The balconies framing the main streets of the old district duly displayed visible signs of their owners’ heartfelt devotion and sense of deference, something they carry along also in their daily routine. From a soccer-like “Viva San Calogero” to deeper messages such as “Please San Calogero, listen to the prayers of those who turn to you” and “bless the city and all its residents”, the city beamed with a special holy aura, but that was just an extra fervor adding to the stream of madonnas quietly nestled in dedicated niches in the walls.
I’ve always been curious to see the variety of ways people of different backgrounds have to approach the divine, and in this Sicily is a real treasure trove of idiosyncrasies and an alluring combination of eccentricity and outlandishness which, admittedly, it’s one of the main reasons it is so attractive to Italians and foreigners alike (alongside its cuisine, of course).
Strolling about Agrigento’s city centre is a great way to whirl back and forth in time.
Moving from the myriad of churches belonging to different historical periods, passing through the worldly palaces of the secular power then landing in contemporary ages with the beautiful and cosmopolitan street art with greetings in every language will take you to the past and bring you back to the present yet retaining a traditional style with the ever-present cactus and old working tools.
One of the most fascinating aspects of Sicilian culture and history is its eternal mingling with values and ideas coming from other countries in a way or the other, for a reason or the other. A strategic position and Sicily’s conscious role of crossroad between East and West might well be among the reasons of Agrigento’s origins being foreign, Greek precisely, who founded the thriving polis of Akragas.
Today proudly displaying their Greek origins at the Valle dei Templi, the different and unfamiliar seems to have become so embedded in Sicilian culture that I can’t even imagine the island without its foreign element.
More often than not, the people landing in the southernmost Italian coast come from Northern African countries, and Sicily has been heavily influenced by such foreign civilizations in every aspect of daily life, from the architectural styles charmingly revealed layer after layer, to the culinary traditions, a delicious blend of native ingredients and African flavors.

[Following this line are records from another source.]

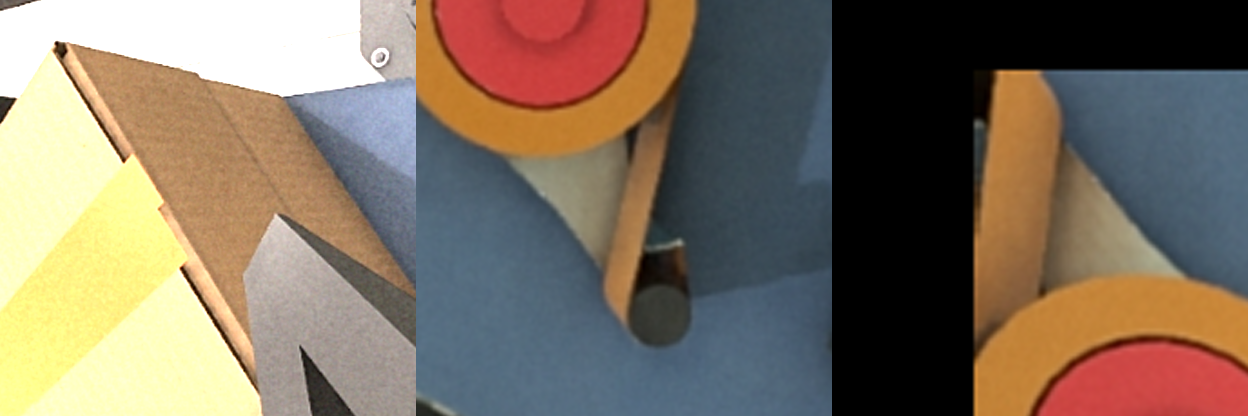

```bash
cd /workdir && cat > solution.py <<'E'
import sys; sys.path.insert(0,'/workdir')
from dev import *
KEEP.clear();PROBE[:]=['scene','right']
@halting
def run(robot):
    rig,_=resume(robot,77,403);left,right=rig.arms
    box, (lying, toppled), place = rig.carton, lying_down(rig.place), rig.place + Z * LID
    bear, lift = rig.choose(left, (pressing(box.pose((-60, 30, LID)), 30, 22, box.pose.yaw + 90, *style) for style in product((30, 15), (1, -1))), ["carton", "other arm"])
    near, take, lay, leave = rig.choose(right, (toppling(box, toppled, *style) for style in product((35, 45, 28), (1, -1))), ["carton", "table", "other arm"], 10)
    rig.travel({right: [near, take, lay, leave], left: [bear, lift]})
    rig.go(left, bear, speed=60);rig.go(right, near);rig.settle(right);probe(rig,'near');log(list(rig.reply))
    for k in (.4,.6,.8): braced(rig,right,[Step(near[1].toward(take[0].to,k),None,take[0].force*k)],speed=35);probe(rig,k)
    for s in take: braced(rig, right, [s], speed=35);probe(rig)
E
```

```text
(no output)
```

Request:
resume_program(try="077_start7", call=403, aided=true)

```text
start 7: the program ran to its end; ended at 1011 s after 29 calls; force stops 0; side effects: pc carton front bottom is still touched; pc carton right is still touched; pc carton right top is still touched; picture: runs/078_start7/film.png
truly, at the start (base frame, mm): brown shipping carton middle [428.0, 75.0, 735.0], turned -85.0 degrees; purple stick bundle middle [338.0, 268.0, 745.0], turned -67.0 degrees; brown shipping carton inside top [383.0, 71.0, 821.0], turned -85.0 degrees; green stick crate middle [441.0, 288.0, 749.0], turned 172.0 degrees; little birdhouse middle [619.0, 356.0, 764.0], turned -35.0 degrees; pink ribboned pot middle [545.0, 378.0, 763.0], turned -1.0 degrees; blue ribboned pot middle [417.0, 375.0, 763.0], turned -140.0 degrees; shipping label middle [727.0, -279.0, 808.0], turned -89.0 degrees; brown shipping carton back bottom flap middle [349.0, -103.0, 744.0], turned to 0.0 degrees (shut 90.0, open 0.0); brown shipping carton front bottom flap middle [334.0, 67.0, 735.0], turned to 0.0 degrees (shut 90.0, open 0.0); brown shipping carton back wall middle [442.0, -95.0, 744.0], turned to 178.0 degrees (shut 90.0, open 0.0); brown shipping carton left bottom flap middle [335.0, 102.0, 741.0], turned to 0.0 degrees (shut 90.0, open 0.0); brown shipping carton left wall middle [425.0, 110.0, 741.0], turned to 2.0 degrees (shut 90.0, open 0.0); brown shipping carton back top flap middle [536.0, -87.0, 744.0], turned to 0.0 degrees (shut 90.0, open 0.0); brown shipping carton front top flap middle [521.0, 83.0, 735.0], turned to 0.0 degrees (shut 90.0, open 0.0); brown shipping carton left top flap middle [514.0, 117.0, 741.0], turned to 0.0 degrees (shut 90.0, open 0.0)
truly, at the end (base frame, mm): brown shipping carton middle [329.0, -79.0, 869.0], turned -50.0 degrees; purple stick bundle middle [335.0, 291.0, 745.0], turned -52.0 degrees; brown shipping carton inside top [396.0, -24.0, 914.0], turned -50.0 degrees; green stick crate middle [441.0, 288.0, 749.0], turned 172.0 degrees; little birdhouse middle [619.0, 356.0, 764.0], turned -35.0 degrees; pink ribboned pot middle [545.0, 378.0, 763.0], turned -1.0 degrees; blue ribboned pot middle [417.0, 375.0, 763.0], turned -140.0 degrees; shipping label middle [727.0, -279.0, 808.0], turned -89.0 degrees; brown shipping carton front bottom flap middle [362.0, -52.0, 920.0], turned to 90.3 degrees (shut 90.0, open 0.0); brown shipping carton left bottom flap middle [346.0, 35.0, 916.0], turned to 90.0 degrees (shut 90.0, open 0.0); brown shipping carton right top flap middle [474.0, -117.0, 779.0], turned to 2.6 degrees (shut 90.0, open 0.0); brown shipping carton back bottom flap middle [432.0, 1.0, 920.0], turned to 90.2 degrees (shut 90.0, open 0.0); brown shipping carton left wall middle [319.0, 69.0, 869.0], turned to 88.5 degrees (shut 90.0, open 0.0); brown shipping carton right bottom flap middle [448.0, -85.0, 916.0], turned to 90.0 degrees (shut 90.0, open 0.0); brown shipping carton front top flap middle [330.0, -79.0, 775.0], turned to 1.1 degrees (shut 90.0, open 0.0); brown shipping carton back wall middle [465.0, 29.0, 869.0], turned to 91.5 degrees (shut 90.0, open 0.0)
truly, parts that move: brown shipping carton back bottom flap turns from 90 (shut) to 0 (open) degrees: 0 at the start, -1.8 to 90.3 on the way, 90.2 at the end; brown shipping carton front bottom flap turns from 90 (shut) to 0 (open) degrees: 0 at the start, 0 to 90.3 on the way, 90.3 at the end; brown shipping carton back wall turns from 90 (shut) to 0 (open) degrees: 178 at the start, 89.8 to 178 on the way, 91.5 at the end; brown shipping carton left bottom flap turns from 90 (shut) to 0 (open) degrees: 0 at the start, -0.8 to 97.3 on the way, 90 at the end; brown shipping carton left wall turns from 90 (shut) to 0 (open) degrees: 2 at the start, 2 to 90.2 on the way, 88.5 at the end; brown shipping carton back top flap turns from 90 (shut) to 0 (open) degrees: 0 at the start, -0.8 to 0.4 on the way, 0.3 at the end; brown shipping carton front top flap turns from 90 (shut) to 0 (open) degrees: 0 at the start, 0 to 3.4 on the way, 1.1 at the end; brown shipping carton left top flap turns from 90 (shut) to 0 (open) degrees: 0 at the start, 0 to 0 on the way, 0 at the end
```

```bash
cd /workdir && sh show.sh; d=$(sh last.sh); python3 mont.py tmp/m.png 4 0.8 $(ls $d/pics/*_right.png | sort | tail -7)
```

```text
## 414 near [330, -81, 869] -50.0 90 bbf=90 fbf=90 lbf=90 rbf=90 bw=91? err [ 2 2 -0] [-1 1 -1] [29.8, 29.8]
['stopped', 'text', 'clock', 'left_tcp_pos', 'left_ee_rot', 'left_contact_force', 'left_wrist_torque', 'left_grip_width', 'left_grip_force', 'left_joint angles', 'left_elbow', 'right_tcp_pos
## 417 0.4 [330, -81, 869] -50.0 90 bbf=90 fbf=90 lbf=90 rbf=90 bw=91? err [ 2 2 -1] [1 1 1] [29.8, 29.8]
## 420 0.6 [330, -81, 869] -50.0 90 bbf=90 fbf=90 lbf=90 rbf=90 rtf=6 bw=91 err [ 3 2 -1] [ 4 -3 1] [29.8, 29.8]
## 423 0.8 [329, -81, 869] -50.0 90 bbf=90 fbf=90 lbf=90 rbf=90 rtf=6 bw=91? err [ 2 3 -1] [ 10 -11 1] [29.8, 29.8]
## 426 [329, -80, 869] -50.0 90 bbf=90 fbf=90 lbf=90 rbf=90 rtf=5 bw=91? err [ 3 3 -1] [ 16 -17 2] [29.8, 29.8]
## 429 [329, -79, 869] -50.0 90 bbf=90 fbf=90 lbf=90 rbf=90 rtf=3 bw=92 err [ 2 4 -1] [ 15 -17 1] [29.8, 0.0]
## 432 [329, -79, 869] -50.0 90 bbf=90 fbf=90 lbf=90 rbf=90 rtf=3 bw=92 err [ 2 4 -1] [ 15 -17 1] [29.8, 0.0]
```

The tragic adventures of desperate migrants coming from Africa and West Asian countries being everyday news, I did expect to see a diverse population in Agrigento, but hardly any news has ever managed to cover the reality, a complex mix of people, cultures, languages, needs and stories. I saw men, women, children clearly well integrated in their hosting society but whose look ill-concealed the hardships of a not-so-enjoyable life they so badly wanted to escape from.
This is how kebab places came to stand beside traditional restaurants, Arabic became one of the languages most heard alongside the local dialect, and the evil blue eyes with protective powers started to be sold together with Sicily’s national symbol of Trinacria, the island’s ancient name.
Today like in the past, a mix of cultures comes with a coexistence of religions and rituals, but while under the Arab occupation the worship places were built following the delicate patterns of the Islamic artistic and architectural style, now the spirituality takes the form of a suffering Mary and a blood-stained Christ surrounded by modern and bygone signs of devotion and a huge crowd of saints, martyrs and loyal followers.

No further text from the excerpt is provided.